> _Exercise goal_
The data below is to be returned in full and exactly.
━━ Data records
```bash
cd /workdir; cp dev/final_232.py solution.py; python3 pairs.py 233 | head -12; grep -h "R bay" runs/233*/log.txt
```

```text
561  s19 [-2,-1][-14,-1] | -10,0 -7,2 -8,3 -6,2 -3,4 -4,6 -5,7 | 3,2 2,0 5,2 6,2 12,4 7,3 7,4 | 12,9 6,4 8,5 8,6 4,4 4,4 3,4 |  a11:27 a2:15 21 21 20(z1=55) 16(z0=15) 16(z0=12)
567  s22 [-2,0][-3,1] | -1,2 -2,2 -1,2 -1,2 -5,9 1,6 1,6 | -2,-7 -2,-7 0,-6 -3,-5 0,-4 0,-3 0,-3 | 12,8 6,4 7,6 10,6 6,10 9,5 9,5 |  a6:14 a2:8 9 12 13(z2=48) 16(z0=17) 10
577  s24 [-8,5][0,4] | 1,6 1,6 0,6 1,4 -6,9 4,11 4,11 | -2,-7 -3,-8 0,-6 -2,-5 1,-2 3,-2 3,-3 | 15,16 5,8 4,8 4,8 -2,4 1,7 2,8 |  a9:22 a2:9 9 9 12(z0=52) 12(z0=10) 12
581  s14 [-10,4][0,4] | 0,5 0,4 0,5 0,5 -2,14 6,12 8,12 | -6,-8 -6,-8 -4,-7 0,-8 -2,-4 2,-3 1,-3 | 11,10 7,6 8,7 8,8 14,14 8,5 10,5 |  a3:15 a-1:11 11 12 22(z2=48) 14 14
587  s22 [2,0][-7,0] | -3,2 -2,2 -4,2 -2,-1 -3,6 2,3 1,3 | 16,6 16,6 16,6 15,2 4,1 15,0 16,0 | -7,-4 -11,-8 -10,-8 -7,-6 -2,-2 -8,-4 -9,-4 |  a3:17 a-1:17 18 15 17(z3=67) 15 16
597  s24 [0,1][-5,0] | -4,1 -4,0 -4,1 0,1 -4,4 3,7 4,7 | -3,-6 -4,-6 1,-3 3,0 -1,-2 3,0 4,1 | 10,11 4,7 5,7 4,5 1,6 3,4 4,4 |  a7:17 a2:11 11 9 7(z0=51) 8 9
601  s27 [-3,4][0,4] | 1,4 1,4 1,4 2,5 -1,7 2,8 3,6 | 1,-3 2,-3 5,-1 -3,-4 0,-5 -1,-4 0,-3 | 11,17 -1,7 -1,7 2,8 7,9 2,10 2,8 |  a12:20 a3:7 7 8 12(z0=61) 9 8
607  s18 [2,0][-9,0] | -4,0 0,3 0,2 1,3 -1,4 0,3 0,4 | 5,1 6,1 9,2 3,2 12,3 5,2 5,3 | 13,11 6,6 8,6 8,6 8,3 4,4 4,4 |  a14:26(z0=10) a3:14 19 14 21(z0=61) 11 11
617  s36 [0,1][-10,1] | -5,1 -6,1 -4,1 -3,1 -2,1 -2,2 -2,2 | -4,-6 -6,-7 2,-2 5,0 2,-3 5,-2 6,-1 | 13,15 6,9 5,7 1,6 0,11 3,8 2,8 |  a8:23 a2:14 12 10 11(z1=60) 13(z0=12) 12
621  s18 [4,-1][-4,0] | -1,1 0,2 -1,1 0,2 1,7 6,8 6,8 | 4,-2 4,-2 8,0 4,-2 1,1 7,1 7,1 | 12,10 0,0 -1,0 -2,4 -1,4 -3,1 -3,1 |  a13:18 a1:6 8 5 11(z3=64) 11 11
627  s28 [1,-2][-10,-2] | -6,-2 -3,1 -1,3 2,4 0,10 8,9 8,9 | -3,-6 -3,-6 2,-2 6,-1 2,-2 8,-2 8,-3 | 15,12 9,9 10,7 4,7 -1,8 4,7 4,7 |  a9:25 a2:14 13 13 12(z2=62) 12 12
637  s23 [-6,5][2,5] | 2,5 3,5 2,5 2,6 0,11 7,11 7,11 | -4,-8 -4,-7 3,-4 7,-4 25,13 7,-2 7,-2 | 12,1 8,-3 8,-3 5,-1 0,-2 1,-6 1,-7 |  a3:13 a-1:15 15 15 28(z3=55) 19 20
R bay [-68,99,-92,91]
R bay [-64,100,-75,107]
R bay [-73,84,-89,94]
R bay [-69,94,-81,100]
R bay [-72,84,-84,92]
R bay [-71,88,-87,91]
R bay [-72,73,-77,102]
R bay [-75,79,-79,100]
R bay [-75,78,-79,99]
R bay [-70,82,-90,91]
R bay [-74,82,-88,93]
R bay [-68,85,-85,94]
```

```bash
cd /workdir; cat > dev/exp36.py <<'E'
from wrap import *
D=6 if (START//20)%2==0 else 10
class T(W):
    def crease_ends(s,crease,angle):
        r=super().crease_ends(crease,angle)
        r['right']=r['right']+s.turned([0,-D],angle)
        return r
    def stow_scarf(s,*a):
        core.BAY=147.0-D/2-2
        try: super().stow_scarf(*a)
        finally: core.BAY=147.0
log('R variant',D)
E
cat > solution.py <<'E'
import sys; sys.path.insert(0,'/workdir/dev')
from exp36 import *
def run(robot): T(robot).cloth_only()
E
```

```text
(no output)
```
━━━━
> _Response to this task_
```bash
cd /workdir; cp dev/final_232.py solution.py; python3 pairs.py 233 | head -12; grep -h "R bay" runs/233*/log.txt
```

```text
561  s19 [-2,-1][-14,-1] | -10,0 -7,2 -8,3 -6,2 -3,4 -4,6 -5,7 | 3,2 2,0 5,2 6,2 12,4 7,3 7,4 | 12,9 6,4 8,5 8,6 4,4 4,4 3,4 |  a11:27 a2:15 21 21 20(z1=55) 16(z0=15) 16(z0=12)
567  s22 [-2,0][-3,1] | -1,2 -2,2 -1,2 -1,2 -5,9 1,6 1,6 | -2,-7 -2,-7 0,-6 -3,-5 0,-4 0,-3 0,-3 | 12,8 6,4 7,6 10,6 6,10 9,5 9,5 |  a6:14 a2:8 9 12 13(z2=48) 16(z0=17) 10
577  s24 [-8,5][0,4] | 1,6 1,6 0,6 1,4 -6,9 4,11 4,11 | -2,-7 -3,-8 0,-6 -2,-5 1,-2 3,-2 3,-3 | 15,16 5,8 4,8 4,8 -2,4 1,7 2,8 |  a9:22 a2:9 9 9 12(z0=52) 12(z0=10) 12
581  s14 [-10,4][0,4] | 0,5 0,4 0,5 0,5 -2,14 6,12 8,12 | -6,-8 -6,-8 -4,-7 0,-8 -2,-4 2,-3 1,-3 | 11,10 7,6 8,7 8,8 14,14 8,5 10,5 |  a3:15 a-1:11 11 12 22(z2=48) 14 14
587  s22 [2,0][-7,0] | -3,2 -2,2 -4,2 -2,-1 -3,6 2,3 1,3 | 16,6 16,6 16,6 15,2 4,1 15,0 16,0 | -7,-4 -11,-8 -10,-8 -7,-6 -2,-2 -8,-4 -9,-4 |  a3:17 a-1:17 18 15 17(z3=67) 15 16
597  s24 [0,1][-5,0] | -4,1 -4,0 -4,1 0,1 -4,4 3,7 4,7 | -3,-6 -4,-6 1,-3 3,0 -1,-2 3,0 4,1 | 10,11 4,7 5,7 4,5 1,6 3,4 4,4 |  a7:17 a2:11 11 9 7(z0=51) 8 9
601  s27 [-3,4][0,4] | 1,4 1,4 1,4 2,5 -1,7 2,8 3,6 | 1,-3 2,-3 5,-1 -3,-4 0,-5 -1,-4 0,-3 | 11,17 -1,7 -1,7 2,8 7,9 2,10 2,8 |  a12:20 a3:7 7 8 12(z0=61) 9 8
607  s18 [2,0][-9,0] | -4,0 0,3 0,2 1,3 -1,4 0,3 0,4 | 5,1 6,1 9,2 3,2 12,3 5,2 5,3 | 13,11 6,6 8,6 8,6 8,3 4,4 4,4 |  a14:26(z0=10) a3:14 19 14 21(z0=61) 11 11
617  s36 [0,1][-10,1] | -5,1 -6,1 -4,1 -3,1 -2,1 -2,2 -2,2 | -4,-6 -6,-7 2,-2 5,0 2,-3 5,-2 6,-1 | 13,15 6,9 5,7 1,6 0,11 3,8 2,8 |  a8:23 a2:14 12 10 11(z1=60) 13(z0=12) 12
621  s18 [4,-1][-4,0] | -1,1 0,2 -1,1 0,2 1,7 6,8 6,8 | 4,-2 4,-2 8,0 4,-2 1,1 7,1 7,1 | 12,10 0,0 -1,0 -2,4 -1,4 -3,1 -3,1 |  a13:18 a1:6 8 5 11(z3=64) 11 11
627  s28 [1,-2][-10,-2] | -6,-2 -3,1 -1,3 2,4 0,10 8,9 8,9 | -3,-6 -3,-6 2,-2 6,-1 2,-2 8,-2 8,-3 | 15,12 9,9 10,7 4,7 -1,8 4,7 4,7 |  a9:25 a2:14 13 13 12(z2=62) 12 12
637  s23 [-6,5][2,5] | 2,5 3,5 2,5 2,6 0,11 7,11 7,11 | -4,-8 -4,-7 3,-4 7,-4 25,13 7,-2 7,-2 | 12,1 8,-3 8,-3 5,-1 0,-2 1,-6 1,-7 |  a3:13 a-1:15 15 15 28(z3=55) 19 20
R bay [-68,99,-92,91]
R bay [-64,100,-75,107]
R bay [-73,84,-89,94]
R bay [-69,94,-81,100]
R bay [-72,84,-84,92]
R bay [-71,88,-87,91]
R bay [-72,73,-77,102]
R bay [-75,79,-79,100]
R bay [-75,78,-79,99]
R bay [-70,82,-90,91]
R bay [-74,82,-88,93]
R bay [-68,85,-85,94]
```

```bash
cd /workdir; cat > dev/exp36.py <<'E'
from wrap import *
D=6 if (START//20)%2==0 else 10
class T(W):
    def crease_ends(s,crease,angle):
        r=super().crease_ends(crease,angle)
        r['right']=r['right']+s.turned([0,-D],angle)
        return r
    def stow_scarf(s,*a):
        core.BAY=147.0-D/2-2
        try: super().stow_scarf(*a)
        finally: core.BAY=147.0
log('R variant',D)
E
cat > solution.py <<'E'
import sys; sys.path.insert(0,'/workdir/dev')
from exp36 import *
def run(robot): T(robot).cloth_only()
E
```

```text
(no output)
```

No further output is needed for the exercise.